Философия, политика, искусство, просвещение

Романтика

В свое время мною предложена была схема,1 которая пока никем не отвергнута и которая несколько помогает разобраться — в самых общих чертах, конечно, — во взаимозависимости основных направлений в искусстве и литературе общественных классов, которых они являются выразителями. Схема эта заключается в следующем.

В общей смене социальных укладов каждый класс может занимать четыре позиции.

Во–первых, он может быть господствующим классом, полным силы, веры в себя, имеющим перед собою широкие перспективы и выражающим в этом случае, хотя бы в форме хозяйственно–эксплуататорской, интересы всего общества по принципу «все действительное — разумно». Этот принцип как раз верен для деятельности сочно, ярко себя утверждающей. Раз в каком–нибудь обществе данный класс властвует, спокойно и легко охватывает прогрессирующие силы хозяйства своими директивами, это значит, что экономическая действительность данного общества требует именно той власти, которую этот класс осуществляет.

Во–вторых, класс может находиться в состоянии упадка. Это значит, что новые экономические силы уже не укладываются в директивы данного класса, их развитие идет вразрез с его интересами и вместе с тем подрывает основы его власти. Идеологически класс, находящийся в таком положении, должен испытывать тревогу за свое существование. В нем должны развиваться то косно–консервативные, враждебные интересам всего общественного целого, направления, то упадочнические, пораженческие.

В–третьих, класс может находиться в состоянии повышения. Это бывает тогда, когда господствующий класс размыт растущими производительными силами, и эти новые силы начинают выдвигать из глубины другой класс, которому и суждено поднять свои паруса на новый ветер и сделаться после революционного переворота новым господином положения.

В–четвертых, класс может находиться в состоянии полной подавленности, когда всякие попытки подняться с общественного дна являются безнадежными.

В соответствии с этим и осуществляются различные виды того, что можно назвать классикой и романтикой.

Под классикой я разумею такие идеологические формы, прежде всего художественные (так как в искусстве это выражается особенно ясно), в которых форма охватывает содержание, то есть где мастерство овладело всеми проблемами, которые художник может себе поставить. Само собою разумеется, в пределах классического искусства возможны различные нюансы, о которых в настоящей статье, посвященной анализу романтики, я не буду говорить.

Под романтикой я разумею такие культурные, в особенности художественные формы, в которых форма не охватывает содержания, то есть мастерство отстает от поставленных жизнью проблем или форма остается пустой за отсутствием таких питающих проблем.
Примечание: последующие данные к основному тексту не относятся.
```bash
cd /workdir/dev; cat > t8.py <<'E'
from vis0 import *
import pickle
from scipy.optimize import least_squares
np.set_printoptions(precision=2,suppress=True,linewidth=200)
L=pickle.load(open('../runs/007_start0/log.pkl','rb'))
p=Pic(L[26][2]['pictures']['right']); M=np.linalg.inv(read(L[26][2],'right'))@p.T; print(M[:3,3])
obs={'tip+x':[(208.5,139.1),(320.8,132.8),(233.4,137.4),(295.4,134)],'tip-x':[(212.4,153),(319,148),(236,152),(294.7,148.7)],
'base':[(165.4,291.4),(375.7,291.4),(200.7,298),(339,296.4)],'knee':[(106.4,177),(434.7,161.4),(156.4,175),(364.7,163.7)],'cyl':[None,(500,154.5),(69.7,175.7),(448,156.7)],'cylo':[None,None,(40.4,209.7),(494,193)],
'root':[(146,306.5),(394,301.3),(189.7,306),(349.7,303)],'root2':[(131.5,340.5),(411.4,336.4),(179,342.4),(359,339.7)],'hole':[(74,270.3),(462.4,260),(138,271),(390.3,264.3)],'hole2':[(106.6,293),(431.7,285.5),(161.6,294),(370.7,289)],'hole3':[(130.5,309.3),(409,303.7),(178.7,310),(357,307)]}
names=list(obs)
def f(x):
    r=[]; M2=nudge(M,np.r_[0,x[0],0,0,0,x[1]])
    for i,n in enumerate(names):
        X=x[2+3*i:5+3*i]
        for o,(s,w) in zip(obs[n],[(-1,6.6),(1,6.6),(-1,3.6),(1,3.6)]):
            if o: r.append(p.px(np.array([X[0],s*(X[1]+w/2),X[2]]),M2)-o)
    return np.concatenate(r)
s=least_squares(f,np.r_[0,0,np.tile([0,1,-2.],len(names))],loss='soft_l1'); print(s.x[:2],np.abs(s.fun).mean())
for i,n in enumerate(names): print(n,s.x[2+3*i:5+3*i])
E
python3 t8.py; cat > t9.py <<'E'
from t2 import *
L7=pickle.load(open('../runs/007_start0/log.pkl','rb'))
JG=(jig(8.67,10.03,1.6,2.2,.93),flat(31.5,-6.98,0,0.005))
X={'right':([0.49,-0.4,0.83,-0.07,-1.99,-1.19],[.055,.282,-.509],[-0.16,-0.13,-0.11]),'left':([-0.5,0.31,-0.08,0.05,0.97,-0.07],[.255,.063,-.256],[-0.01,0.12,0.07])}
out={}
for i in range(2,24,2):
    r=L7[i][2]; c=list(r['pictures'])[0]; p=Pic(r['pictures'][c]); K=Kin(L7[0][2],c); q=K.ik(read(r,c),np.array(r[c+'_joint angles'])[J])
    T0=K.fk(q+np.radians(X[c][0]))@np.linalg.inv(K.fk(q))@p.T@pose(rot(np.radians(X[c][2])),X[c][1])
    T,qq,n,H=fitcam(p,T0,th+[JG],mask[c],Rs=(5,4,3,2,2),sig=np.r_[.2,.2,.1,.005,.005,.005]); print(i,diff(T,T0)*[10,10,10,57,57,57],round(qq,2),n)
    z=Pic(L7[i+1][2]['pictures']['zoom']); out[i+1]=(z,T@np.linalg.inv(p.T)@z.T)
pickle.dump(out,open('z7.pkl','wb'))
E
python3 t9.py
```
Словом, общее определение романтики заключается для меня в разрыве между художественной формой (мастерством художника) и материалом общественно–психологическим, материалом, к которому это мастерство применяется.

Совершенно очевидно, что классическое искусство возможно лишь в том случае, когда класс находится, с одной стороны, в состоянии некоторой неподвижности или медленного гармонического движения вперед, а с другой стороны, в апогее своей социальной значимости. Вот почему классическое искусство развертывается исключительно классами господствующими или идеологами таких классов в эпоху их расцвета. Все остальные позиции более или менее заражены романтикой. Так, упадочный класс, вырождающаяся аристократия, перестает верить в себя, теряет понимание растущей действительности. Отсюда начинаются тревоги, переходящие порою в отчаяние. Такой класс начинает терять самую связь с действительностью, начинает в известной степени презирать эту действительность. Будущее кажется ему темным и нежелательным. Поскольку такой класс в отдельных своих индивидуальностях и группах не подпадает под власть полного и разрушающей силы пессимизма, постольку он ищет спасения в мистике, в надежде на потусторонние силы — одним словом, как я уже сказал однажды, выпираемый действительностью из жизни, он одной ногой шарит себе место за гробом. В значительной мере христианская романтика времени распада античного мира объясняется именно такими явлениями. В особенности христианские аристократические секты — например, гностицизм — и параллельные «языческие» школы неоплатоников и неопифагорийцев, и такие религии, как митраизм, являлись результатом этого же процесса. То же самое можно сказать об упадочническом романтизме аристократии в новое время, после того как ей нанесен был беспощадный удар буржуазией. Типичнейшими фигурами такого рода романтизма являются Жозеф де Местр, Шатобриан, Дизраэли, Карлейль и многие другие.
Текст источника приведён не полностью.